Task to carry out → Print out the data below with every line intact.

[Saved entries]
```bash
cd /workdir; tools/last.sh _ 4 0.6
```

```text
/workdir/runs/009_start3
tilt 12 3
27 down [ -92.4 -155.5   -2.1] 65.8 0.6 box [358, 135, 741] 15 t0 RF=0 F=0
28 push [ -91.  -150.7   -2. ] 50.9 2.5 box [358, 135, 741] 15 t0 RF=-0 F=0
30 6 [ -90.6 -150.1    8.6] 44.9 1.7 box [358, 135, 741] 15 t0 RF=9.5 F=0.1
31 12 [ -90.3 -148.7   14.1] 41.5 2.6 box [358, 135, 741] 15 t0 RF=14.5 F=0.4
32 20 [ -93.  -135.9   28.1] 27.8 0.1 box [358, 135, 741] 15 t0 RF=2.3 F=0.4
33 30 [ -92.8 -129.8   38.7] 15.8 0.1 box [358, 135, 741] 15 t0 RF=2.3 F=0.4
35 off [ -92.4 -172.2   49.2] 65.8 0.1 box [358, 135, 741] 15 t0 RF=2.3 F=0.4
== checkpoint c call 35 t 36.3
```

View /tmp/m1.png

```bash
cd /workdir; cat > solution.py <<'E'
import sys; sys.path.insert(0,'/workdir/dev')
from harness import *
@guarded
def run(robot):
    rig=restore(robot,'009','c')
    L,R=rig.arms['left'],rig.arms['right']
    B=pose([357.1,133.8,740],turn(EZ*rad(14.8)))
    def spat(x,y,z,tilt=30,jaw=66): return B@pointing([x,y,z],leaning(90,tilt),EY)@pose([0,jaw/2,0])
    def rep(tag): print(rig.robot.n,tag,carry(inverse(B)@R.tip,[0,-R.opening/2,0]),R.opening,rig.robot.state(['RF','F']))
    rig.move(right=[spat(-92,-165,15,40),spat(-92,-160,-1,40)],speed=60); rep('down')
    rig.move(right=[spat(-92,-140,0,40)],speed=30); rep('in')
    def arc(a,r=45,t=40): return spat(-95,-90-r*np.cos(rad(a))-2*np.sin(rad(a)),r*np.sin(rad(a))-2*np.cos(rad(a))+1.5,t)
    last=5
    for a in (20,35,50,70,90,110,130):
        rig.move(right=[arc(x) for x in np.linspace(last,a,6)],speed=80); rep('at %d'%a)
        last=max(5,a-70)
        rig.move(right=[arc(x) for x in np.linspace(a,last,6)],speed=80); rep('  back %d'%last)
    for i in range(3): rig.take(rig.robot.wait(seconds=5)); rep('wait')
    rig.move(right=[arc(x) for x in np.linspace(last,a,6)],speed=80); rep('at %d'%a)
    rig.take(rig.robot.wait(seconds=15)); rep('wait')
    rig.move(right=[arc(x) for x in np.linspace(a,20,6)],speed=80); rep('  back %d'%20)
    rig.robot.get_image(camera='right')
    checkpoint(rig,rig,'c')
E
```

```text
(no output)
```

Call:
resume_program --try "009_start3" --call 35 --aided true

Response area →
```bash
cd /workdir; tools/last.sh _ 4 0.6
```

```text
/workdir/runs/009_start3
tilt 12 3
27 down [ -92.4 -155.5   -2.1] 65.8 0.6 box [358, 135, 741] 15 t0 RF=0 F=0
28 push [ -91.  -150.7   -2. ] 50.9 2.5 box [358, 135, 741] 15 t0 RF=-0 F=0
30 6 [ -90.6 -150.1    8.6] 44.9 1.7 box [358, 135, 741] 15 t0 RF=9.5 F=0.1
31 12 [ -90.3 -148.7   14.1] 41.5 2.6 box [358, 135, 741] 15 t0 RF=14.5 F=0.4
32 20 [ -93.  -135.9   28.1] 27.8 0.1 box [358, 135, 741] 15 t0 RF=2.3 F=0.4
33 30 [ -92.8 -129.8   38.7] 15.8 0.1 box [358, 135, 741] 15 t0 RF=2.3 F=0.4
35 off [ -92.4 -172.2   49.2] 65.8 0.1 box [358, 135, 741] 15 t0 RF=2.3 F=0.4
== checkpoint c call 35 t 36.3
```

View /tmp/m1.png

```bash
cd /workdir; cat > solution.py <<'E'
import sys; sys.path.insert(0,'/workdir/dev')
from harness import *
@guarded
def run(robot):
    rig=restore(robot,'009','c')
    L,R=rig.arms['left'],rig.arms['right']
    B=pose([357.1,133.8,740],turn(EZ*rad(14.8)))
    def spat(x,y,z,tilt=30,jaw=66): return B@pointing([x,y,z],leaning(90,tilt),EY)@pose([0,jaw/2,0])
    def rep(tag): print(rig.robot.n,tag,carry(inverse(B)@R.tip,[0,-R.opening/2,0]),R.opening,rig.robot.state(['RF','F']))
    rig.move(right=[spat(-92,-165,15,40),spat(-92,-160,-1,40)],speed=60); rep('down')
    rig.move(right=[spat(-92,-140,0,40)],speed=30); rep('in')
    def arc(a,r=45,t=40): return spat(-95,-90-r*np.cos(rad(a))-2*np.sin(rad(a)),r*np.sin(rad(a))-2*np.cos(rad(a))+1.5,t)
    last=5
    for a in (20,35,50,70,90,110,130):
        rig.move(right=[arc(x) for x in np.linspace(last,a,6)],speed=80); rep('at %d'%a)
        last=max(5,a-70)
        rig.move(right=[arc(x) for x in np.linspace(a,last,6)],speed=80); rep('  back %d'%last)
    for i in range(3): rig.take(rig.robot.wait(seconds=5)); rep('wait')
    rig.move(right=[arc(x) for x in np.linspace(last,a,6)],speed=80); rep('at %d'%a)
    rig.take(rig.robot.wait(seconds=15)); rep('wait')
    rig.move(right=[arc(x) for x in np.linspace(a,20,6)],speed=80); rep('  back %d'%20)
    rig.robot.get_image(camera='right')
    checkpoint(rig,rig,'c')
E
```

```text
(no output)
```

Call:
resume_program --try "009_start3" --call 35 --aided true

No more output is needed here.